Dans un quatrième essai, un tampon géant installé dans le centre de Cleveland, Free Stamp (1991), nous donne l'occasion de poursuivre notre réflexion sur le gratte-ciel et la réhabilitation des centres urbains aux États-Unis que nous avons commencé dans un ouvrage précédent en réfléchissant notamment sur la célèbre Batcolumn des Oldenburg, érigée à Chicago (2). Free Stamp est une critique des espaces urbains neutres et anonymes qui prolifèrent aux États-Unis. C'est aussi une métaphore du grotesque qui hante le quotidien et les vies ordinaires selon l'écrivain Sherwood Anderson. L'analyse de cette sculpture publique nous conduit à une lecture critique de l'ouvrage de Rem Koolhaas, New York délire. L'architecte est fasciné par la congestion de Manhattan et son urbanité unique. Intéressé par la dimension urbaine du gratte-ciel, il en fait l'apologie quand il est associé à de multiples programmes liés à un hédonisme luxueux. L'art carnavalesque des Oldenburg s'oppose à ce type d'hédonisme qui finalement a peu à voir avec le surréalisme et le délire exaltant annoncés par l'ouvrage brillant de Koolhaas. La technologie au service du fantasme, incarnée notamment par l'intérieur du gratteciel tel que le conçoit Koolhaas, idéalise trop Manhattan pour les Oldenburg.
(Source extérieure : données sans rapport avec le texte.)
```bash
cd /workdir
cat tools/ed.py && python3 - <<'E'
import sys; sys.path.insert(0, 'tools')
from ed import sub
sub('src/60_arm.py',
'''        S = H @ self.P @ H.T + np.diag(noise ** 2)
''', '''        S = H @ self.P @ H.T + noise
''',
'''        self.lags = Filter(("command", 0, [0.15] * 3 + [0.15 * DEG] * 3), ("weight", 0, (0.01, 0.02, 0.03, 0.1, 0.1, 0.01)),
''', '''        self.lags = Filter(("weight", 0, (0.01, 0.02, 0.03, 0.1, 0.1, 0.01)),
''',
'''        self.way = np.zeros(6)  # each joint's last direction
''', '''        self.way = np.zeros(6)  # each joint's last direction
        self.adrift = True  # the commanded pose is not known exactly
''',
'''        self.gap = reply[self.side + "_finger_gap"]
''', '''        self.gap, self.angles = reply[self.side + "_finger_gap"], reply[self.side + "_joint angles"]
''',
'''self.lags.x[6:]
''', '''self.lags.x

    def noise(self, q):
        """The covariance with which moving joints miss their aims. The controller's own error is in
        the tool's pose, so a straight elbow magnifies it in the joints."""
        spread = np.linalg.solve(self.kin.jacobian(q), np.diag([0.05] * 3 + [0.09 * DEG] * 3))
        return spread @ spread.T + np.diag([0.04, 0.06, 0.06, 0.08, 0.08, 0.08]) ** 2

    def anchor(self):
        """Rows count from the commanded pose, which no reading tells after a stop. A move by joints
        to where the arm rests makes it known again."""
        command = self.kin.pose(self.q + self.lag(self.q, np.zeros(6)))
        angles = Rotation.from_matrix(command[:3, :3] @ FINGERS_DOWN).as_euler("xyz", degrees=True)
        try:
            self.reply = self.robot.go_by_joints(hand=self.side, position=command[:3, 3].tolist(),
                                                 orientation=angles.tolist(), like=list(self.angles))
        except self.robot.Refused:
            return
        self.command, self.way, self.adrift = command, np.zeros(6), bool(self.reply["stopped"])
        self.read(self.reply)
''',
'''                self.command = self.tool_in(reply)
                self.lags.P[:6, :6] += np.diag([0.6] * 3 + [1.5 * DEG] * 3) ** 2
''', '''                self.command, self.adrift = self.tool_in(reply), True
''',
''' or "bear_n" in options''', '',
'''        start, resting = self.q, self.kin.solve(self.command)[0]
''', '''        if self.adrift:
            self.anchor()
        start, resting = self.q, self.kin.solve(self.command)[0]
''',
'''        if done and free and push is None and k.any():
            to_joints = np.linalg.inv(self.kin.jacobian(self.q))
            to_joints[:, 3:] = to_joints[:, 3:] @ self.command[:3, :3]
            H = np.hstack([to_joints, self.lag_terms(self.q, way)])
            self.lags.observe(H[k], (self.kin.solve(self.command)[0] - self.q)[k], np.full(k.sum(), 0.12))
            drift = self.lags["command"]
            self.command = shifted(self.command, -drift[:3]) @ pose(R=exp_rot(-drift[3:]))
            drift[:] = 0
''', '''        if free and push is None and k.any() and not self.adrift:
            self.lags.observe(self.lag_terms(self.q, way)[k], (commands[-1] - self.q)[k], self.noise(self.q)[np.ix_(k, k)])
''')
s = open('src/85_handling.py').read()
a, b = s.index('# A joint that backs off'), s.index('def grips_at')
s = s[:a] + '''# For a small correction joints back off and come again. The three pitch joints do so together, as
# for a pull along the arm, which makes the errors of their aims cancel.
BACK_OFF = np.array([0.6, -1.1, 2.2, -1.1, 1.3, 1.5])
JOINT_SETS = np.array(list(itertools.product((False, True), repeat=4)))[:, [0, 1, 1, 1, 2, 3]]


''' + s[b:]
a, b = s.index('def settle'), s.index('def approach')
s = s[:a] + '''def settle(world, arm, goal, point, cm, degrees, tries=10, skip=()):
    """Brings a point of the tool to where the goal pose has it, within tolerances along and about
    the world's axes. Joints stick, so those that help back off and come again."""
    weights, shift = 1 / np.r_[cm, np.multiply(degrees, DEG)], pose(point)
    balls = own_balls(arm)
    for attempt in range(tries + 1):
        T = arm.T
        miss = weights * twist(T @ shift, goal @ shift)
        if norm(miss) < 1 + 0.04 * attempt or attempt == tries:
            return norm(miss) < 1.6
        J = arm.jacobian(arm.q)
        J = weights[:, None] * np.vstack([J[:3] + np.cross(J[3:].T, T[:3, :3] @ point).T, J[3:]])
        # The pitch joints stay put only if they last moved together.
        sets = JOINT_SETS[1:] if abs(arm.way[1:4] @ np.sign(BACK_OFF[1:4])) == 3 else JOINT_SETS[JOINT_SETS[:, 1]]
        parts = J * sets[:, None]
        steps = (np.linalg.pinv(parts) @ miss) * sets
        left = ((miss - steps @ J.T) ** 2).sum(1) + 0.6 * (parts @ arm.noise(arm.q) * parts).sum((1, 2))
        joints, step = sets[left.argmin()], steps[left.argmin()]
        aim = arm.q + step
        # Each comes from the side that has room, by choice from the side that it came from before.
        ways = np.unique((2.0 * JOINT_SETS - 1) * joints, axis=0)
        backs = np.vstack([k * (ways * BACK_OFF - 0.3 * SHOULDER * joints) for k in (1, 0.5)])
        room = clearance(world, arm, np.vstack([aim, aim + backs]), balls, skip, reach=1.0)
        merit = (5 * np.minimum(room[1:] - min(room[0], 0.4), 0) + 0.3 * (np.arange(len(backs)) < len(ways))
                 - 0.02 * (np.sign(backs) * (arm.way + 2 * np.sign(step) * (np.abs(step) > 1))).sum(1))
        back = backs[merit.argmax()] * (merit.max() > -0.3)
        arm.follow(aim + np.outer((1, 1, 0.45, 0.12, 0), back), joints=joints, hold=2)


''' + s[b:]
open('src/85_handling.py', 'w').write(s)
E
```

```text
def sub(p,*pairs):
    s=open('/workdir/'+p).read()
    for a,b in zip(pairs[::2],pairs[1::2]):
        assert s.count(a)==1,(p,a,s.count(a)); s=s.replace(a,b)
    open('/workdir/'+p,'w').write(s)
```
Le dernier essai est centré sur l'analyse des Shuttlecocks (1994), des volants à grande échelle, installés dans le parc du musée Atkins à Kansas city. Ces sculptures sont liées à plusieurs œuvres des Oldenburg dans lesquelles ils se positionnent par rapport au musée et notamment l'architecture muséale. On les voit s'opposer au musée néoclassique traditionnel aux États-Unis, au musée moderniste représenté par les réalisations de Larabee Barnes ou au musée sculptural et organique de Franck Lloyd Wright au Guggenheim, pour finalement se faire les défenseurs de l'architecture muséale en tant qu'œuvre d'art et structure fonctionnelle pour l'exposition des œuvres d'art, dont l'édifice de Bilbao réalisé par Gehry est l'un des exemples remarquables. Les Volants à grande échelle sont aussi les signes d'une préoccupation majeure des Oldenburg pour la nature à partir des années 1990. Ces sculptures prennent le parti d'une nature rabelaisienne contre une nature romantique ou aristotélicienne. Elles s'opposent à l'image de la nature géométrique qui domine l'ornementation de l'architecture Art déco aux États- Unis. Elles contractent par ailleurs une alliance avec des sculptures de Henry Moore associées à un monde vitaliste et maternel contre le néoclassicisme académique du musée Nelson-Atkins.


1. Cf. Robert Venturi, Denise Scott Brown, Steven Izenour, L’Enseignement de Las Vegas ou le Symbolisme oublié de la forme architecturale, Bruxelles, Mardaga, 1978.
2. Cf. Éric Valentin, Claes Oldenburg, Coosje van Bruggen. Le grotesque contre le sacré, Paris, Gallimard, 2009.